Lt. Gov. Mark Darr wanted us all to know this week that he is still planning to sue the federal government to prevent it from implementing the health-insurance reform law in Arkansas just as he promised in his campaign last year. Whether you are for or against him on that exercise, there is no reason to get excited. It is a fool’s errand, as good minds have told him, and nothing will come of it.
Darr as yet does not know what the health-insurance law does, although it has been two years since it passed. This week, he still thought that the law would force him to help the employees at his pizza parlors in northwest Arkansas buy health insurance, but it won’t.
If he were to somehow succeed, people who have gotten new help paying for their drugs under Medicare since last fall and will get more help each year would go back to paying. They would have to pay for cancer and breast screenings again. Kids would go off their parents’ policies before the age of 26. But it will not happen.
The health-insurance law was terribly unpopular in Arkansas when it passed in 2009. People were told that it was going to slash their Medicare benefits and they were outraged. Polls showed people over 55 opposed it by 3 to 1. Since then, most of them have discovered that none of that was true. Their Medicare coverage is expanding, not shrinking.

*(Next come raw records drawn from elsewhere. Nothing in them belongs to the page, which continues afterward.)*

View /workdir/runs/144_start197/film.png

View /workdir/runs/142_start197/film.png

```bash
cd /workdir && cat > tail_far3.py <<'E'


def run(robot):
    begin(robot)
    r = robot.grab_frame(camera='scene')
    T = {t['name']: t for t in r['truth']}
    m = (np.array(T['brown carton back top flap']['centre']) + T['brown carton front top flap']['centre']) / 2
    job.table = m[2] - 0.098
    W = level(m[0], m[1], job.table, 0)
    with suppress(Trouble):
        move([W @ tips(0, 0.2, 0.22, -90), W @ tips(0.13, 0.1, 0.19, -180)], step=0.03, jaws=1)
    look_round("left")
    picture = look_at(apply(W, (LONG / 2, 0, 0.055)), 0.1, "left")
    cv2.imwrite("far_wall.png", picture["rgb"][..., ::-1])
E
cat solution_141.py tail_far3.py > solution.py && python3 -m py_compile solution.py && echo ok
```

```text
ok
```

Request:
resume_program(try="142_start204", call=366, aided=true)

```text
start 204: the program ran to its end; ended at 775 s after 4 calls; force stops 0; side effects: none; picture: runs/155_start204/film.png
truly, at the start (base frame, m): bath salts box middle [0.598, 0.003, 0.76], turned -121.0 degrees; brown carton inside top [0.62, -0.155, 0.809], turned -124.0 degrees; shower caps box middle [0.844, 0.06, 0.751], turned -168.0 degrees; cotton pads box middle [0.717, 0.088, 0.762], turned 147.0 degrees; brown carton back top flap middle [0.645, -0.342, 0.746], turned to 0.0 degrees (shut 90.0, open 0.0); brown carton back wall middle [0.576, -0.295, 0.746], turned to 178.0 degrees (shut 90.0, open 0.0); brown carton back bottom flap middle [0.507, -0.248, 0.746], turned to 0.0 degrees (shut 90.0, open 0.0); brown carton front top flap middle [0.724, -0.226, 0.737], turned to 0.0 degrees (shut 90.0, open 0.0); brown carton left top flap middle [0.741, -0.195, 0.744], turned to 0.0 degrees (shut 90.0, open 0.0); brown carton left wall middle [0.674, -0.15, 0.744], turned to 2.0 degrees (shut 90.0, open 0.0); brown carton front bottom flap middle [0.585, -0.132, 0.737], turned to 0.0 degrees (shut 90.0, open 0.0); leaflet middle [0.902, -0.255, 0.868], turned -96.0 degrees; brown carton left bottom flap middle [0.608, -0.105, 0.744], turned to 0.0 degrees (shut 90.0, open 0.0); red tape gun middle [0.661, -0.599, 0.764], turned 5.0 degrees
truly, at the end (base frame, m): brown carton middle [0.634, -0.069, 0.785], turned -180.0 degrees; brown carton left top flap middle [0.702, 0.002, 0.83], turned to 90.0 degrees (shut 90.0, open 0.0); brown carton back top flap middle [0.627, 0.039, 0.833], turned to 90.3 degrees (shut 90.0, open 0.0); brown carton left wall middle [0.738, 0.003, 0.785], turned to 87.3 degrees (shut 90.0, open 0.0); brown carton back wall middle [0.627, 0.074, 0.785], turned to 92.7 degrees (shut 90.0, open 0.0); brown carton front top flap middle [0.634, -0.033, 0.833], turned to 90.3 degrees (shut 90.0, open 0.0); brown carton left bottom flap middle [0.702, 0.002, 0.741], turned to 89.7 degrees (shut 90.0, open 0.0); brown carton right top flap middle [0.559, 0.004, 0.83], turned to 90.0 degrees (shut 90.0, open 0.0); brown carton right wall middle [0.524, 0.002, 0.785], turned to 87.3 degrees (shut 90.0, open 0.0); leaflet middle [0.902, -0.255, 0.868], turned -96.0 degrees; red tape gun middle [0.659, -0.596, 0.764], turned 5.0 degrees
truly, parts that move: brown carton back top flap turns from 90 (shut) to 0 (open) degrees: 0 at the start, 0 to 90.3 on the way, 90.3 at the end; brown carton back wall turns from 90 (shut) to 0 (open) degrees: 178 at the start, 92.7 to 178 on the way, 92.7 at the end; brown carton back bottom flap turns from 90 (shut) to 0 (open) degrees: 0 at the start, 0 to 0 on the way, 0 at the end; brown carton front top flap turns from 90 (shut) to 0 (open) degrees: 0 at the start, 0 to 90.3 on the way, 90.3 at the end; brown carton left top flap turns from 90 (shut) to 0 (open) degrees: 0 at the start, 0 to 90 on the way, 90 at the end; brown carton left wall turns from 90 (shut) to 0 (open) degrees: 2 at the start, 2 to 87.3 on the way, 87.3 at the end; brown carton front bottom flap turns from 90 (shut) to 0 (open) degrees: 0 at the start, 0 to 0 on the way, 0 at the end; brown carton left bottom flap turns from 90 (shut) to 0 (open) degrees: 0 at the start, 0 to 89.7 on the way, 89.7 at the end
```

But Republicans are suing around the country to get the courts to overturn the law based on a different part of it—the old Republican plan to require people who do not have insurance to buy a private health policy, with government help. That was the Republican plan to achieve universal health coverage in the 1970s and again in the 1990s, the periods when there were drives to expand health coverage. Sen. Barack Obama opposed mandated coverage, but he was persuaded in 2009 that the Republicans were right, that it was the only way to achieve universal coverage without a totally government-run and -paid system like Medicare. So that was made a part of the law in the House and Senate.
Attorney General Dustin McDaniel said this week that he had told Darr six months ago that contrary to what Darr had thought, the lieutenant governor does not have the authority to sue the federal government, or anyone, in the name of Arkansas taxpayers. And McDaniel was not going to do it himself as the attorney general because it would be both pointless and costly. Other people are suing, so the Arkansas suit would merely be an empty political gesture because the issue would be settled anyway. But Darr wanted to make that political gesture. He is thinking about running for governor in 2014.
Darr said he and the Republican lieutenant governor in Missouri were going to intervene as friends of the court in a lawsuit that is on appeal to the 8th U.S. Circuit Court of Appeals at St. Louis. McDaniel said he had explained to Darr that he did not have “standing” to do that. Sure enough, a federal judge ruled recently that the Missouri lieutenant governor had no standing to intervene in the case because he had no direct interest in the implementation of the health law.
Darr said he has standing to sue because the law would force him to provide medical insurance for his pizza workers and he does not want to. He says he has about 45 full-time or part-time workers.
But the law would not apply to Darr. As a thousand articles about the law have explained, it exempts employers with fewer than 50 full-time workers. Most employers with more than 50 full-time workers would arrange a policy from an exchange of private insurers in Arkansas and help them pay for it or else pay an extra tax to support the health system.
Darr can continue to leave his workers unprotected forever. Starting in 2014, they would buy insurance themselves from the exchange, with substantial government help, or else pay a fee. But the law won’t cost Mark Darr a dime. His own insurance ultimately should become a little cheaper, when he will no longer have to indirectly subsidize the uncompensated hospital care of people without insurance, but that will be the law’s only effect on him.
But he will get some good publicity when an attorney files an intervention for him. When the judges throw it out or ignore it, no one will pay the slightest attention.